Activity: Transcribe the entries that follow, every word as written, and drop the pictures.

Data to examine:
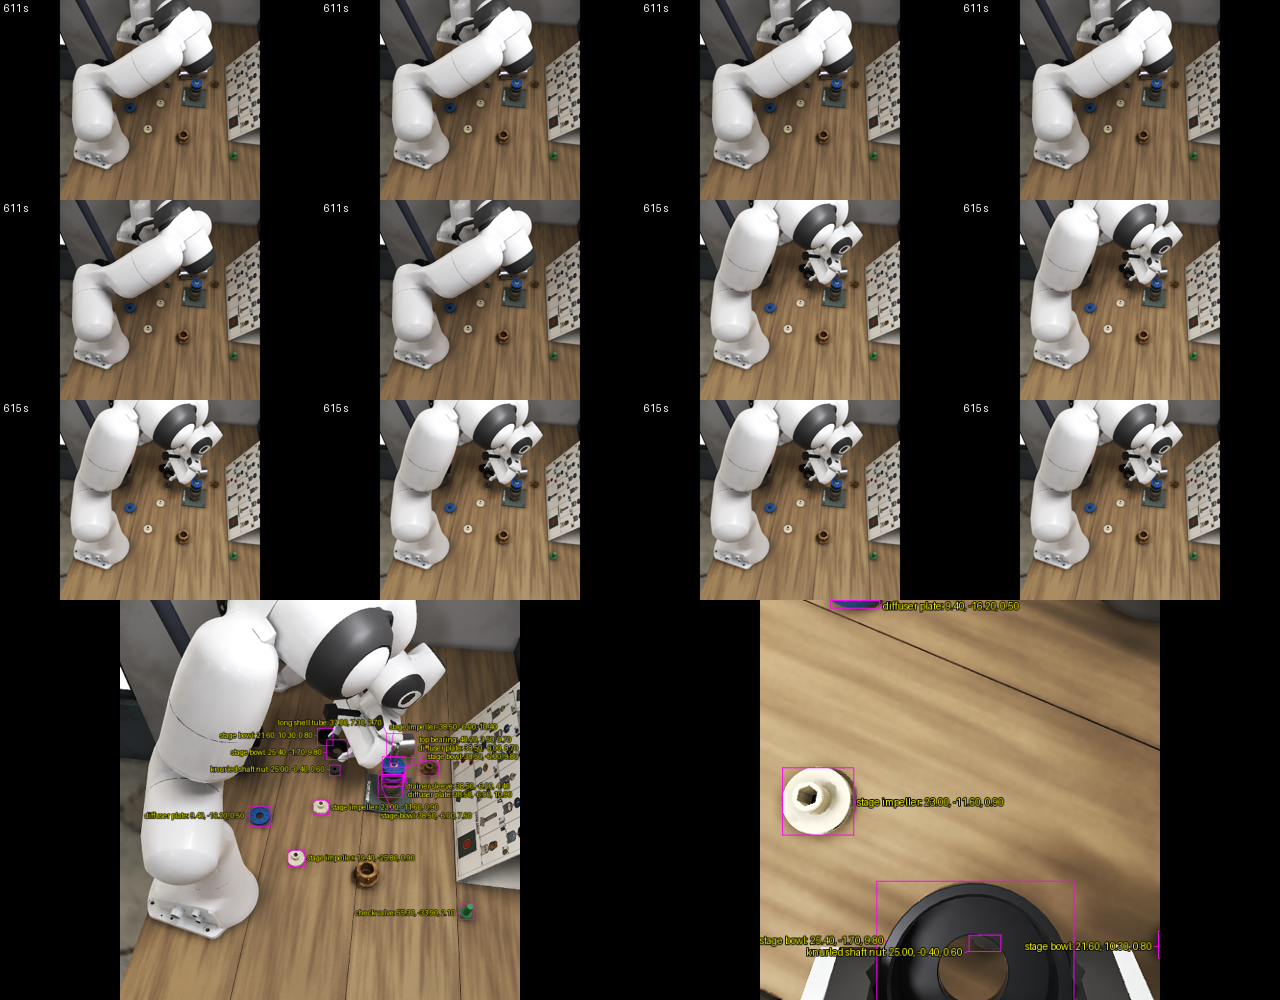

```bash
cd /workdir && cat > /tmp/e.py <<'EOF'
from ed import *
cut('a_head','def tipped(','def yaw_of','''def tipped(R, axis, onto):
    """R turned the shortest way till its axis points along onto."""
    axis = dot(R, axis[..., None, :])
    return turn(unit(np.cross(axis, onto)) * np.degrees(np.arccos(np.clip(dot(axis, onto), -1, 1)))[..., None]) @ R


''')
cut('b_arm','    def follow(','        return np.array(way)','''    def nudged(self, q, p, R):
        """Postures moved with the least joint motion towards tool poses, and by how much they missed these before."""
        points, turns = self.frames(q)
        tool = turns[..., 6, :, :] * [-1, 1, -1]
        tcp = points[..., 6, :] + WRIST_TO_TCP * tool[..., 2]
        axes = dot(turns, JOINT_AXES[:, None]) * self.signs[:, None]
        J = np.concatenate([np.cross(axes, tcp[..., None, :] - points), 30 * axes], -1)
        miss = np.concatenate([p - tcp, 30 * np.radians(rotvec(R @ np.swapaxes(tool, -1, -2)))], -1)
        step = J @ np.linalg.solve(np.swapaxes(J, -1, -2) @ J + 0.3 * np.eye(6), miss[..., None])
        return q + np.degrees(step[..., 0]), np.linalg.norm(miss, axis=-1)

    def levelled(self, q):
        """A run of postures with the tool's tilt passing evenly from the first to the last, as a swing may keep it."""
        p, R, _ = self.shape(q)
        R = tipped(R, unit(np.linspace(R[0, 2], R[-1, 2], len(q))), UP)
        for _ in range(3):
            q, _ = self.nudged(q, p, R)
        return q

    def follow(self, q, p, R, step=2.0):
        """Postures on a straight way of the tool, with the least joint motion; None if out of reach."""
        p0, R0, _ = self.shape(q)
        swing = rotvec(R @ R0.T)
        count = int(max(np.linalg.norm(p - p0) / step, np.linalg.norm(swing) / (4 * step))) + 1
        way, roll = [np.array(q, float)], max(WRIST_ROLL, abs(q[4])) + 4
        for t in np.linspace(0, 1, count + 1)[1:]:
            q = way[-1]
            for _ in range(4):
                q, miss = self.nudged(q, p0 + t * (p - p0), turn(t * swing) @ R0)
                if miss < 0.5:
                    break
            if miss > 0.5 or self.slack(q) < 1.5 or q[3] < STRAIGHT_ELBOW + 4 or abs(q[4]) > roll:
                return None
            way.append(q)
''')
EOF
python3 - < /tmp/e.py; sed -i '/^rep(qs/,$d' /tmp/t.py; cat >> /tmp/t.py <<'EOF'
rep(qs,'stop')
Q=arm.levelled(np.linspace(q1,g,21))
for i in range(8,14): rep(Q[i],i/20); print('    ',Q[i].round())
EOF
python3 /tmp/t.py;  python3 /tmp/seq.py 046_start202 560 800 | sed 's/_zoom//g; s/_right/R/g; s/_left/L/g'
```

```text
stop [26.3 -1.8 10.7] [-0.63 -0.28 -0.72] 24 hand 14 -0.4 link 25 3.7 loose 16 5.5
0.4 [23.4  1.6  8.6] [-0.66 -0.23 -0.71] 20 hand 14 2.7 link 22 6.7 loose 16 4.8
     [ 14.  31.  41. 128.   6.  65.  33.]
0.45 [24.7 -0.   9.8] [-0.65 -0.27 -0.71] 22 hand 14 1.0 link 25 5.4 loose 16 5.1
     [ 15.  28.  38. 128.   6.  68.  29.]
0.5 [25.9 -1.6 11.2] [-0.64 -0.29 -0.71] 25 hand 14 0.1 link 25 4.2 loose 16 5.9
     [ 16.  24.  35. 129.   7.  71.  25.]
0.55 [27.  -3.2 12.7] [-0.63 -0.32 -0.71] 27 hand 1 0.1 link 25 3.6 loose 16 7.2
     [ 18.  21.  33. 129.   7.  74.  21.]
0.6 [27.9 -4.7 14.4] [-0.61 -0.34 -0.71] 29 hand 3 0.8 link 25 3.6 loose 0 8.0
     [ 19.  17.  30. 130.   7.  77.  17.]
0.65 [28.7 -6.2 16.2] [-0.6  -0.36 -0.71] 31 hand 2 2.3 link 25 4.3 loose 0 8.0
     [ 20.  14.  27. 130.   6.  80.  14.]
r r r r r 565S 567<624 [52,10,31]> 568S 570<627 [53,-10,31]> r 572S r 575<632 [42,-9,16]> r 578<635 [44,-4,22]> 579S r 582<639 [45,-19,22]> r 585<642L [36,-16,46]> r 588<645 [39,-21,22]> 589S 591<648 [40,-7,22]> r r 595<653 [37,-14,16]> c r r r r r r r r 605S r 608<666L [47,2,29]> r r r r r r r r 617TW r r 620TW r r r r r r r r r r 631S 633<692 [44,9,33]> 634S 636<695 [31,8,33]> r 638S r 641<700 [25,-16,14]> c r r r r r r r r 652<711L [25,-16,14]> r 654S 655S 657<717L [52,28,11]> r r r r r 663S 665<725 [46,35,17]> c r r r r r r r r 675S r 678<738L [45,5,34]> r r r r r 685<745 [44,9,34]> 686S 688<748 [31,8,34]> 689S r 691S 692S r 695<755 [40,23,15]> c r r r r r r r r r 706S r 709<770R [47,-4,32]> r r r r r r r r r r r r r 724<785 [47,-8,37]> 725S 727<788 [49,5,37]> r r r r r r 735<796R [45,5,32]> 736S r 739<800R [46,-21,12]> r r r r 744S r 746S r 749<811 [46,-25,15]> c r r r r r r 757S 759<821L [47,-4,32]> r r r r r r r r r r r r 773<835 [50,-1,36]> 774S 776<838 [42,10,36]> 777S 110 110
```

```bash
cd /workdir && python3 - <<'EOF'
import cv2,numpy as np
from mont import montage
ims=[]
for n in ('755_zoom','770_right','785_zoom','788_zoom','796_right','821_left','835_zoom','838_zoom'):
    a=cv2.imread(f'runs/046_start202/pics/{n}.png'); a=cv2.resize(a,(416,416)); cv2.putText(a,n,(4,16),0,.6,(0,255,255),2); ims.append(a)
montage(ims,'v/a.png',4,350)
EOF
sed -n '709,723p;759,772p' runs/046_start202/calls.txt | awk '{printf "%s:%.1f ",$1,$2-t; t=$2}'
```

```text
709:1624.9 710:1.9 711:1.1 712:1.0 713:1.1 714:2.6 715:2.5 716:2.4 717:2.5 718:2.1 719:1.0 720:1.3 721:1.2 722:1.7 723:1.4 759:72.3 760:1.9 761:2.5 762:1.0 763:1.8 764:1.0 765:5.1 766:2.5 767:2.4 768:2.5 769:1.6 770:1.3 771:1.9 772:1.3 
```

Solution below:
```bash
cd /workdir && cat > /tmp/e.py <<'EOF'
from ed import *
cut('a_head','def tipped(','def yaw_of','''def tipped(R, axis, onto):
    """R turned the shortest way till its axis points along onto."""
    axis = dot(R, axis[..., None, :])
    return turn(unit(np.cross(axis, onto)) * np.degrees(np.arccos(np.clip(dot(axis, onto), -1, 1)))[..., None]) @ R


''')
cut('b_arm','    def follow(','        return np.array(way)','''    def nudged(self, q, p, R):
        """Postures moved with the least joint motion towards tool poses, and by how much they missed these before."""
        points, turns = self.frames(q)
        tool = turns[..., 6, :, :] * [-1, 1, -1]
        tcp = points[..., 6, :] + WRIST_TO_TCP * tool[..., 2]
        axes = dot(turns, JOINT_AXES[:, None]) * self.signs[:, None]
        J = np.concatenate([np.cross(axes, tcp[..., None, :] - points), 30 * axes], -1)
        miss = np.concatenate([p - tcp, 30 * np.radians(rotvec(R @ np.swapaxes(tool, -1, -2)))], -1)
        step = J @ np.linalg.solve(np.swapaxes(J, -1, -2) @ J + 0.3 * np.eye(6), miss[..., None])
        return q + np.degrees(step[..., 0]), np.linalg.norm(miss, axis=-1)

    def levelled(self, q):
        """A run of postures with the tool's tilt passing evenly from the first to the last, as a swing may keep it."""
        p, R, _ = self.shape(q)
        R = tipped(R, unit(np.linspace(R[0, 2], R[-1, 2], len(q))), UP)
        for _ in range(3):
            q, _ = self.nudged(q, p, R)
        return q

    def follow(self, q, p, R, step=2.0):
        """Postures on a straight way of the tool, with the least joint motion; None if out of reach."""
        p0, R0, _ = self.shape(q)
        swing = rotvec(R @ R0.T)
        count = int(max(np.linalg.norm(p - p0) / step, np.linalg.norm(swing) / (4 * step))) + 1
        way, roll = [np.array(q, float)], max(WRIST_ROLL, abs(q[4])) + 4
        for t in np.linspace(0, 1, count + 1)[1:]:
            q = way[-1]
            for _ in range(4):
                q, miss = self.nudged(q, p0 + t * (p - p0), turn(t * swing) @ R0)
                if miss < 0.5:
                    break
            if miss > 0.5 or self.slack(q) < 1.5 or q[3] < STRAIGHT_ELBOW + 4 or abs(q[4]) > roll:
                return None
            way.append(q)
''')
EOF
python3 - < /tmp/e.py; sed -i '/^rep(qs/,$d' /tmp/t.py; cat >> /tmp/t.py <<'EOF'
rep(qs,'stop')
Q=arm.levelled(np.linspace(q1,g,21))
for i in range(8,14): rep(Q[i],i/20); print('    ',Q[i].round())
EOF
python3 /tmp/t.py;  python3 /tmp/seq.py 046_start202 560 800 | sed 's/_zoom//g; s/_right/R/g; s/_left/L/g'
```

```text
stop [26.3 -1.8 10.7] [-0.63 -0.28 -0.72] 24 hand 14 -0.4 link 25 3.7 loose 16 5.5
0.4 [23.4  1.6  8.6] [-0.66 -0.23 -0.71] 20 hand 14 2.7 link 22 6.7 loose 16 4.8
     [ 14.  31.  41. 128.   6.  65.  33.]
0.45 [24.7 -0.   9.8] [-0.65 -0.27 -0.71] 22 hand 14 1.0 link 25 5.4 loose 16 5.1
     [ 15.  28.  38. 128.   6.  68.  29.]
0.5 [25.9 -1.6 11.2] [-0.64 -0.29 -0.71] 25 hand 14 0.1 link 25 4.2 loose 16 5.9
     [ 16.  24.  35. 129.   7.  71.  25.]
0.55 [27.  -3.2 12.7] [-0.63 -0.32 -0.71] 27 hand 1 0.1 link 25 3.6 loose 16 7.2
     [ 18.  21.  33. 129.   7.  74.  21.]
0.6 [27.9 -4.7 14.4] [-0.61 -0.34 -0.71] 29 hand 3 0.8 link 25 3.6 loose 0 8.0
     [ 19.  17.  30. 130.   7.  77.  17.]
0.65 [28.7 -6.2 16.2] [-0.6  -0.36 -0.71] 31 hand 2 2.3 link 25 4.3 loose 0 8.0
     [ 20.  14.  27. 130.   6.  80.  14.]
r r r r r 565S 567<624 [52,10,31]> 568S 570<627 [53,-10,31]> r 572S r 575<632 [42,-9,16]> r 578<635 [44,-4,22]> 579S r 582<639 [45,-19,22]> r 585<642L [36,-16,46]> r 588<645 [39,-21,22]> 589S 591<648 [40,-7,22]> r r 595<653 [37,-14,16]> c r r r r r r r r 605S r 608<666L [47,2,29]> r r r r r r r r 617TW r r 620TW r r r r r r r r r r 631S 633<692 [44,9,33]> 634S 636<695 [31,8,33]> r 638S r 641<700 [25,-16,14]> c r r r r r r r r 652<711L [25,-16,14]> r 654S 655S 657<717L [52,28,11]> r r r r r 663S 665<725 [46,35,17]> c r r r r r r r r 675S r 678<738L [45,5,34]> r r r r r 685<745 [44,9,34]> 686S 688<748 [31,8,34]> 689S r 691S 692S r 695<755 [40,23,15]> c r r r r r r r r r 706S r 709<770R [47,-4,32]> r r r r r r r r r r r r r 724<785 [47,-8,37]> 725S 727<788 [49,5,37]> r r r r r r 735<796R [45,5,32]> 736S r 739<800R [46,-21,12]> r r r r 744S r 746S r 749<811 [46,-25,15]> c r r r r r r 757S 759<821L [47,-4,32]> r r r r r r r r r r r r 773<835 [50,-1,36]> 774S 776<838 [42,10,36]> 777S 110 110
```

```bash
cd /workdir && python3 - <<'EOF'
import cv2,numpy as np
from mont import montage
ims=[]
for n in ('755_zoom','770_right','785_zoom','788_zoom','796_right','821_left','835_zoom','838_zoom'):
    a=cv2.imread(f'runs/046_start202/pics/{n}.png'); a=cv2.resize(a,(416,416)); cv2.putText(a,n,(4,16),0,.6,(0,255,255),2); ims.append(a)
montage(ims,'v/a.png',4,350)
EOF
sed -n '709,723p;759,772p' runs/046_start202/calls.txt | awk '{printf "%s:%.1f ",$1,$2-t; t=$2}'
```

```text
709:1624.9 710:1.9 711:1.1 712:1.0 713:1.1 714:2.6 715:2.5 716:2.4 717:2.5 718:2.1 719:1.0 720:1.3 721:1.2 722:1.7 723:1.4 759:72.3 760:1.9 761:2.5 762:1.0 763:1.8 764:1.0 765:5.1 766:2.5 767:2.4 768:2.5 769:1.6 770:1.3 771:1.9 772:1.3 
```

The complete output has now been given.